Dios del cielo y de la tierra, Dios de los Ángeles, Dios de lo Arcángeles, Dios de los Patriarcas, Dios de los Profetas, Dios de los Apóstoles, Dios de los Mártires, Dios de los Confesores, Dios de las Vírgenes, Dios que tienes el poder de dar la vida después de la muerte, el descanso después del trabajo, porque no hay otro Dios delante de Ti, ni puede haber otro sino Tú mismo, Creador de todas las cosas visibles e invisibles, cuyo Reino no tendrá fin; humildemente suplicamos a la Majestad de tu Gloria se digne librarnos eficazmente y guardarnos sanos de todo poder, lazo, mentira y maldad de los espíritus infernales. Por Cristo Señor nuestro. Amén. De las asechanzas del demonio, líbranos Señor.

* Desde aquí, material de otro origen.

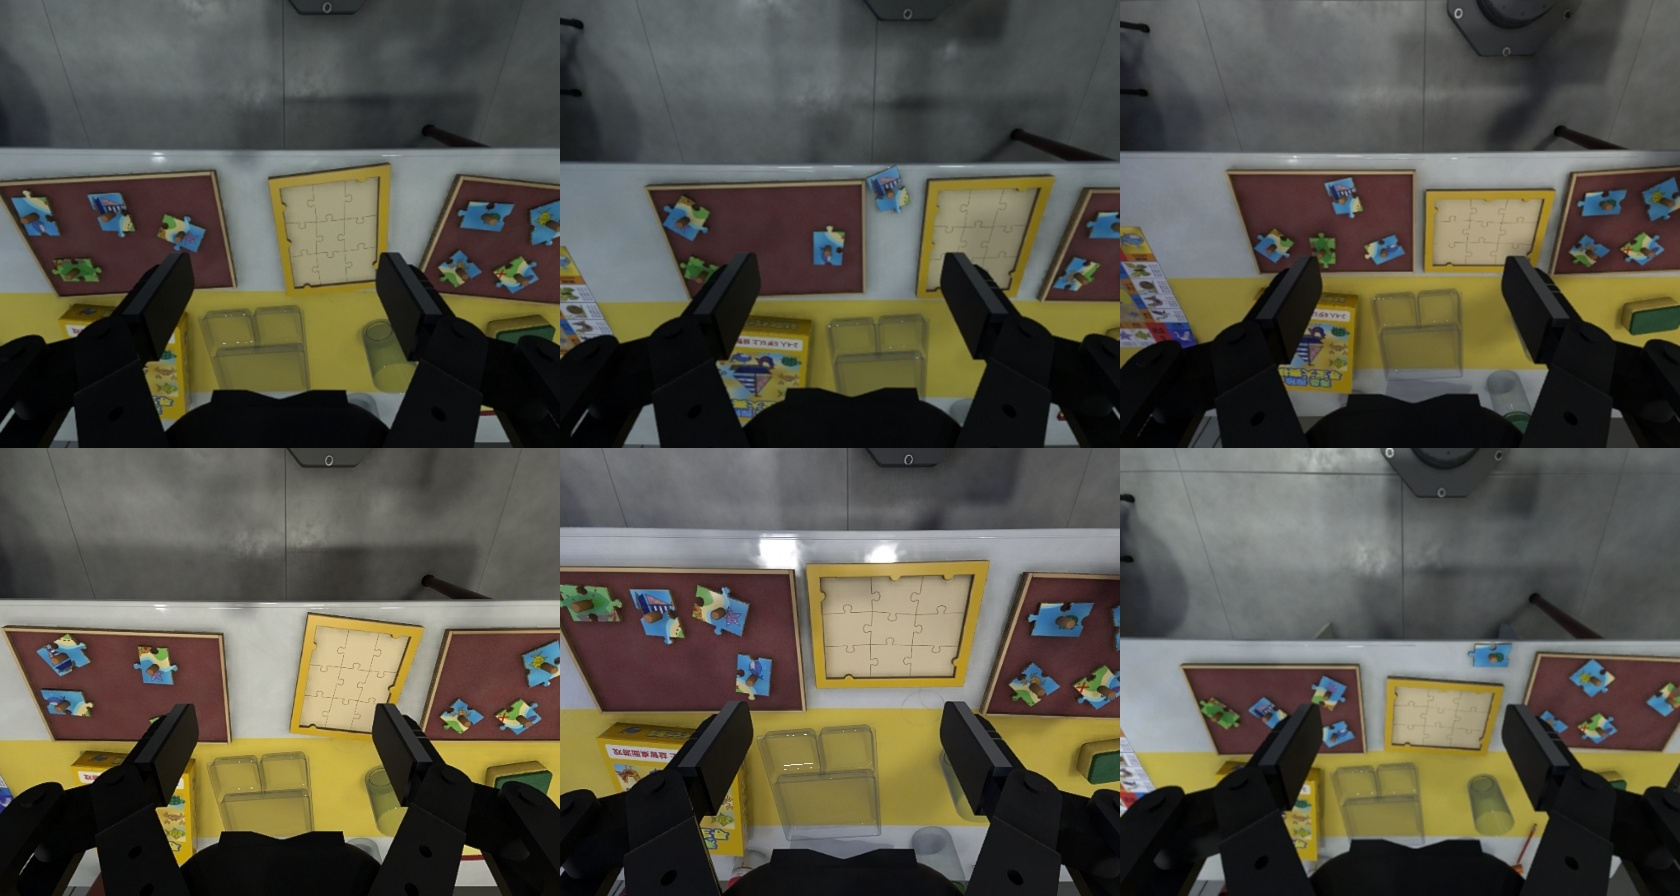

Que te dignes conceder a tu Iglesia la seguridad y la libertad necesarias para tu servicio, te rogamos, óyenos. Que te dignes humillar a los enemigos de la Santa Iglesia, te rogamos, escúchanos[3].

† LUCAS GUILLERMO CASTILLO
Arzobispo Coadjutor.
Caracas, 1943.
[1] Los que no son sacerdotes suprimirán esta frase en paréntesis.
[2] Cada vez que se encuentre la Señal de la Cruz (), esta debe hacerse sobre el lugar donde se reza el Exorcismo.
[3] Se rocía con agua bendita el lugar donde se recita el Exorcismo.